Il Ministero tardò per mesi e mi costrinse a una formale richiesta d’ottemperanza di quanto disposto dal Tar. Fu quindi rilasciato il passaporto diplomatico ma il Tar successivamente con giudizio definitivo diede ragione al Ministero. Per cui il Ministero, questa volta immediatamente, ritirò il passaporto diplomatico col rischio di essere in India senza una tale protezione. Nel frattempo, col cambio di governo, fu nominata a capo della Farnesina Emma Bonino la quale decise in autonomia di rilasciare comunque il passaporto diplomatico. Anche perché nel frattempo si era costituito il gruppo dei funzionari Lgbti del ministero degli Affari Esteri o Globe-MAE.

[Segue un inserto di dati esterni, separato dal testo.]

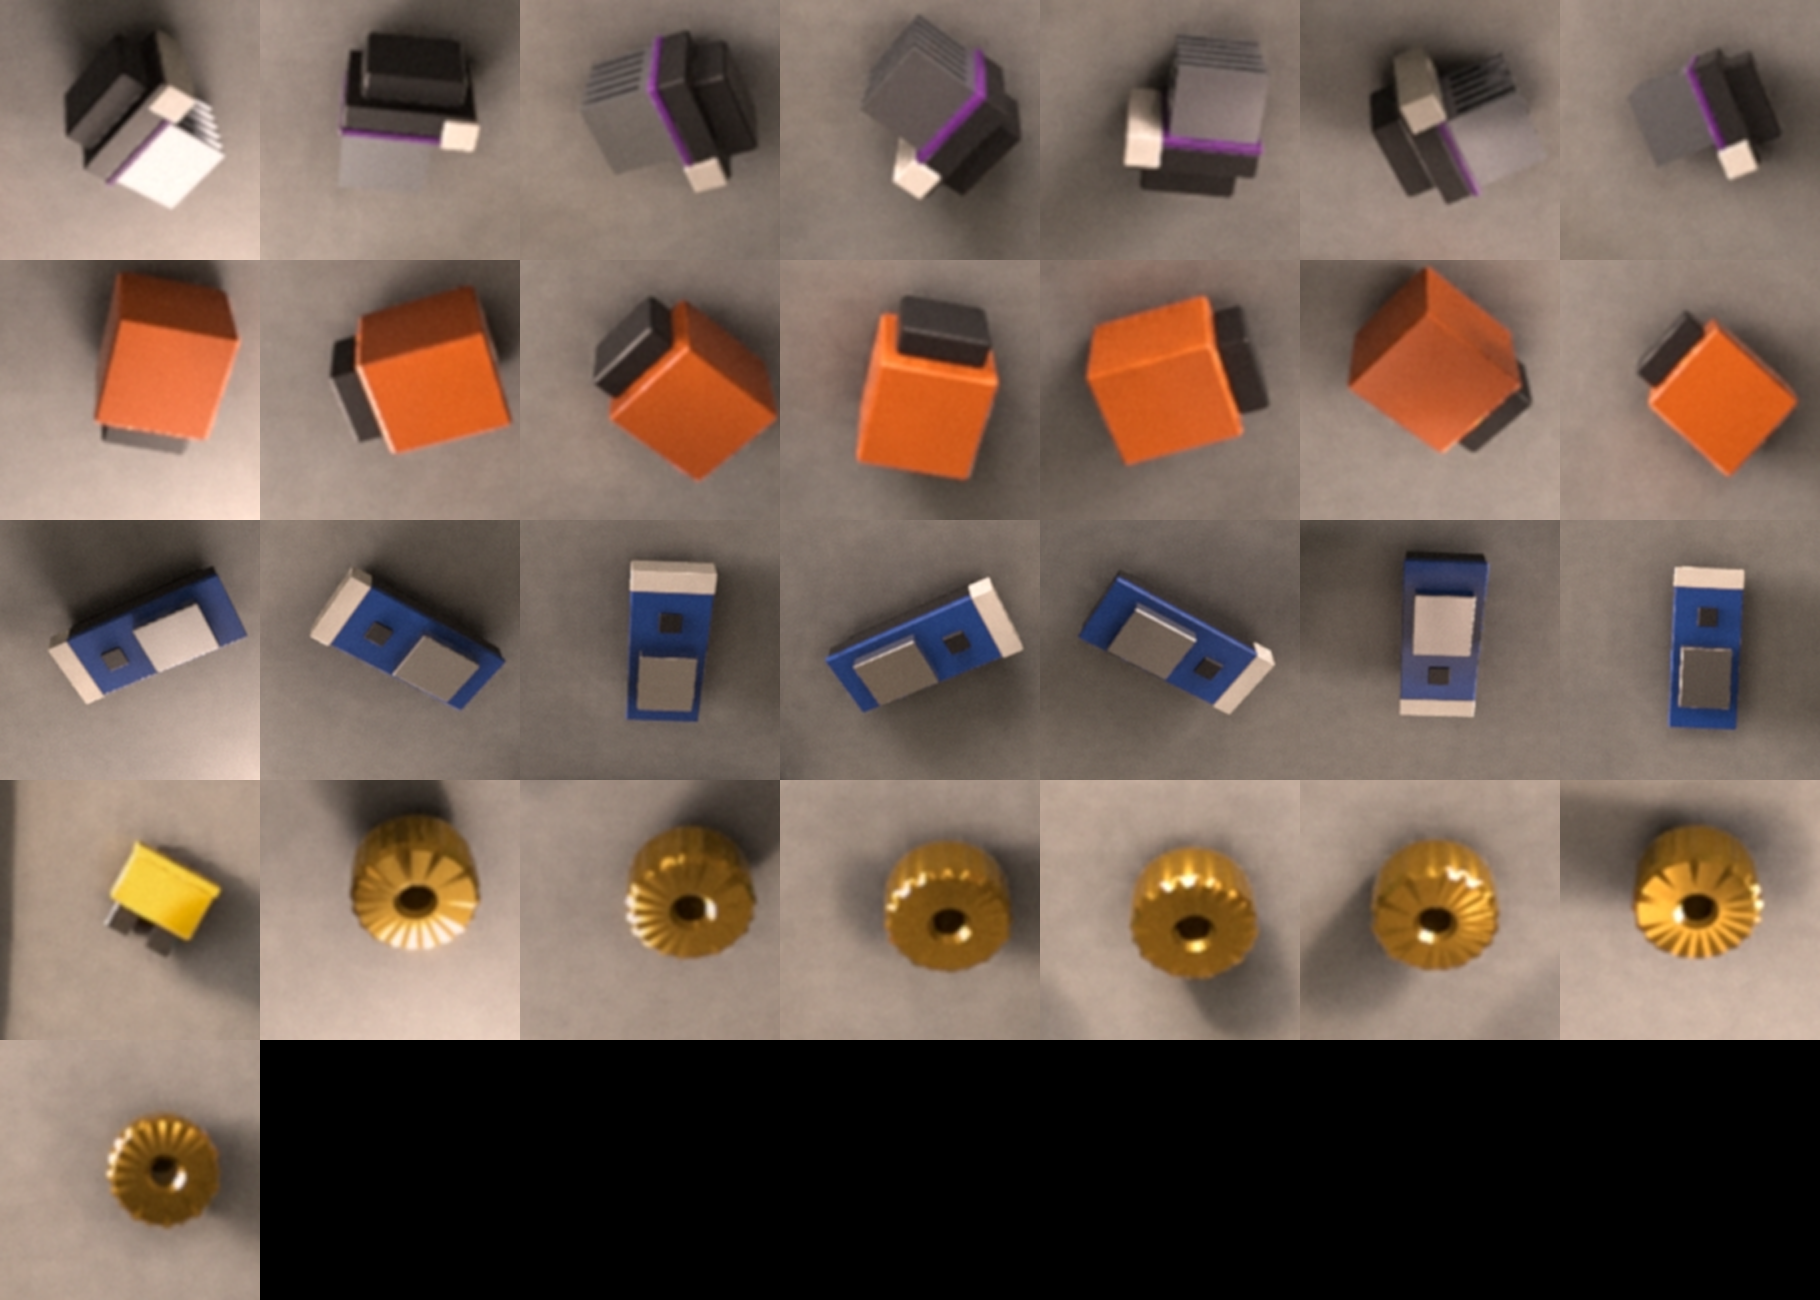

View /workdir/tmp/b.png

Un caso davvero da manuale, dunque, il suo...

In realtò posso dire di sì. Il mio si configurò davvero come un caso precursore, che avrebbe fatto da apripista a tante coppie di colleghi. Insomma, il combinato, disposto dall’arrivo al Ministero di Emma Bonino e da un’azione di lobby condotta dall’associazione, ha portato al rilascio del passaporto diplomatico nel 2013. Bisogna dire che poi, anche grazie all’azione del Globe-MAE riuscimmo ad avere un nuovo decreto del Ministero per la disciplina del rilascio del passaporto diplomatico a favore dei membri della famiglia dei funzionari all’estero, che includeva a quel punto i componenti del nucleo familiare. Poi con l’arrivo della legge sulle unioni civili quello che prima era un atto eccezionale è divenuto fortunatamente di prassi.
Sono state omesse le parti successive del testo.